There’s yelling and screaming, and then finally, Flasher chucks a glass at Muppet, and you know Flasher has perfect aim, so it comes dangerously close to Muppet’s head. Loves it! “You don’t get to be with my friend,” Flasher tells her, venom dripping from each word.

Why can’t gangs just throw Red Bulls at each other’s heads? The world would be such a happier place.
And at this juncture, Big John pops in to cheerily inform the hos that it’s time to go visit Bret in his suite. So they head upstairs and try to act normal, while they’re all busy hating Muppet. Bret points out a room sized conference table, in case they decide to have a business meeting. Or an orgy, cause, come on.
There’s also a private blackjack table, and while they hos stew with Muppet hate. Bret innocently (or not) makes some comment about ex-husbands, which leads Bisexual to self-righteously declare that at least she doesn’t live with her ex, and you can guess where it goes from there. That’s right, another fabulous bitch fight! Flasher, this is a job well done.
Anyway, it all happens pretty quickly, but Muppet and Bi are in each other’s faces, and then I think Bisexual throws something at Muppet. “John, come over here and deal with this,” Bret says disgustedly, but obviously secretly thrilled that something’s finally happened to perk up what’s thus far been Snooze of Love, at best.
“Why are you guys disrespecting Bret?” Big John wants to know. Disrespecting, my ass. It’s ratings, bitch boy! But Bisexual is immediately repentant. She feels like her temper has gotten the best of her. Sweetheart, your temper is the best of you. Well, that and the fact that you’re a total groupie whore. Otherwise, you would have been out weeks ago.

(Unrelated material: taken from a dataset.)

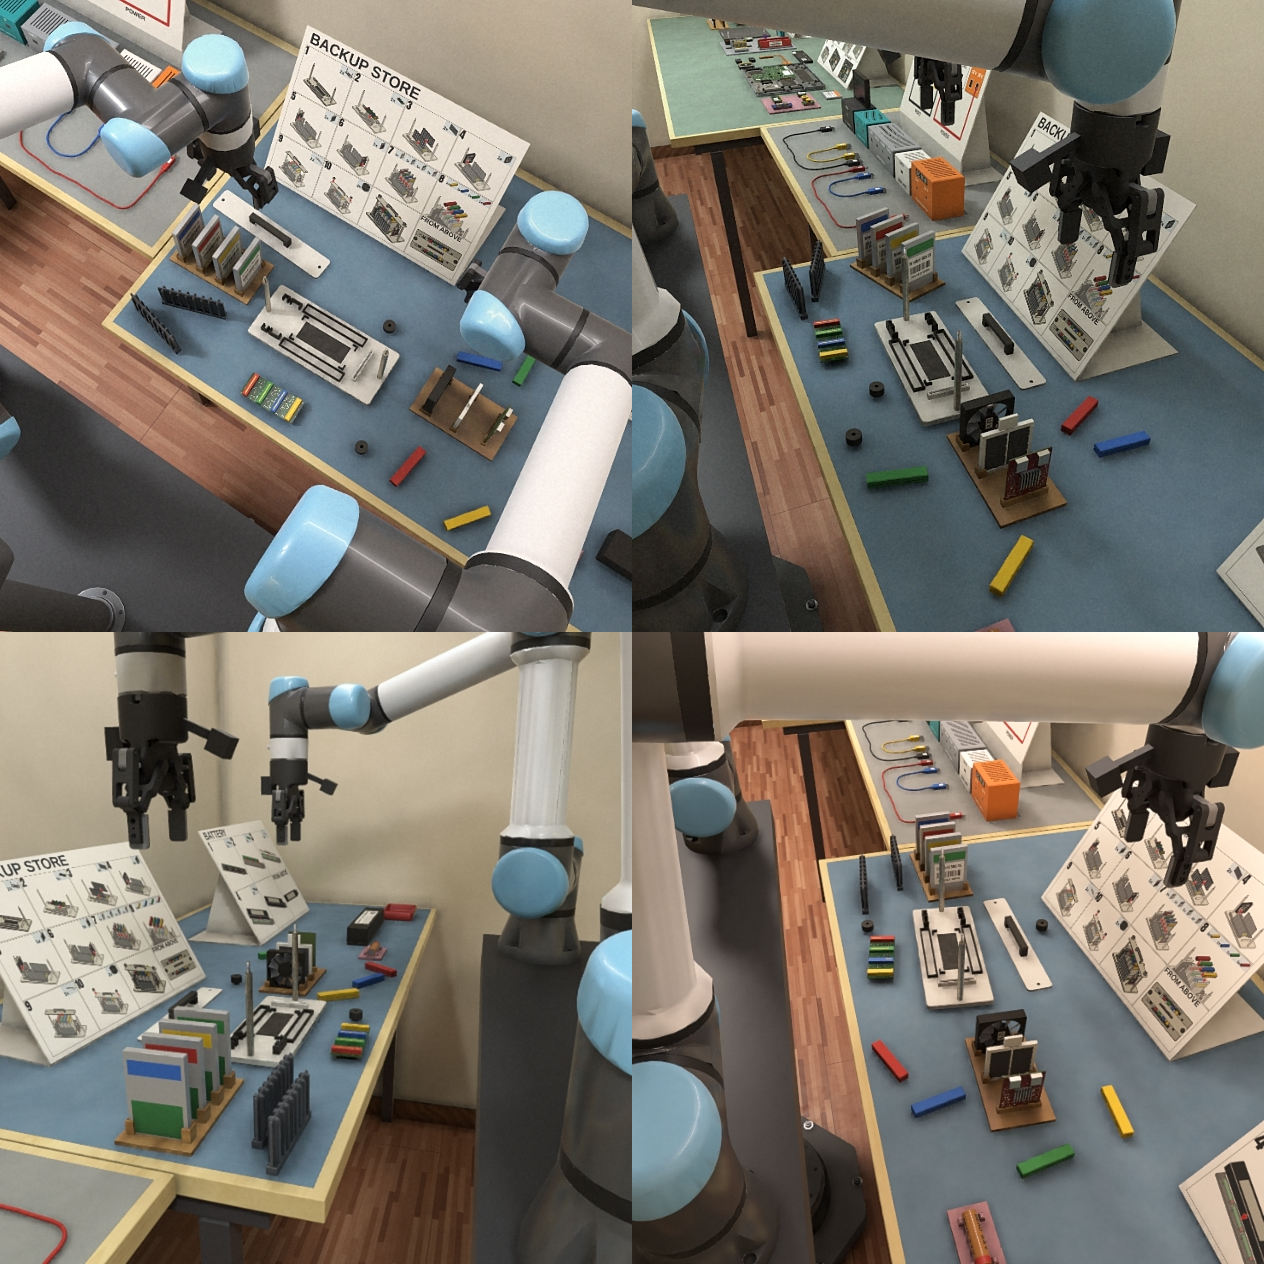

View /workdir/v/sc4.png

Brett! Put your weave back on!
Muppet is convinced that Flasher has filled the other girls with thoughts, and because they’re weak, they acquiesced. That, and cause what Flasher’s saying is true. Then Muppet throws a “Do you know who I am?” into the mix. She’s Oscar de la Hoya’s niece, and according to her, genetic osmosis has given the gift of ability to knock the other hos out. Whatever. My uncle’s a chemistry teacher, doesn’t make me Madam Curie.
And then Bret bursts back onto the scene. He kicks all the hos, including Flasher, out and yells, “You!” at Muppet, “Walk over to my room right now!” Oooooh, Daddy’s mad! “I’m done, man, I’m fucking done,” he bemoans. Contractually, my dear, no you’re not. You’ve still got three more weeks.
I can’t believe even Flasher’s kicked out, and you can tell she’s humbled by it too. So he gets Muppet alone with her sob story. “Everyone has a past, but I need to get to the bottom of your story. There’s too many holes,” he tells her.
“Just cause I care about somebody…” she starts whining, but he interrupts her with the age-old reality dating show question of are you here for the right reasons? Well, are you, man-ho? We all know you’ve already got a baby mama and little ones at your McManison in Encino.
But, somehow Bret determines that while Muppet has deep-rooted issues, she’s still fighting, and Bret believes she’s there for him. “Just be straight with me, and we’ll work through it,” he consoles her.
And indeed Muppet walks away from the talk with a somewhat smug, “Bret’s comforting me and it’s awesome.” She heads back to the ho suite, and all the drama (or sex, we didn’t see everything that happened in Bret’s room) has literally forced her boobs out of her tiny dress. Soccer Mom informs us that she has no interest in talking to Muppet. She’s done. “Done!” she repeats, managing to stop herself before sending Muppet to bed without any dinner and grounding her for two weeks.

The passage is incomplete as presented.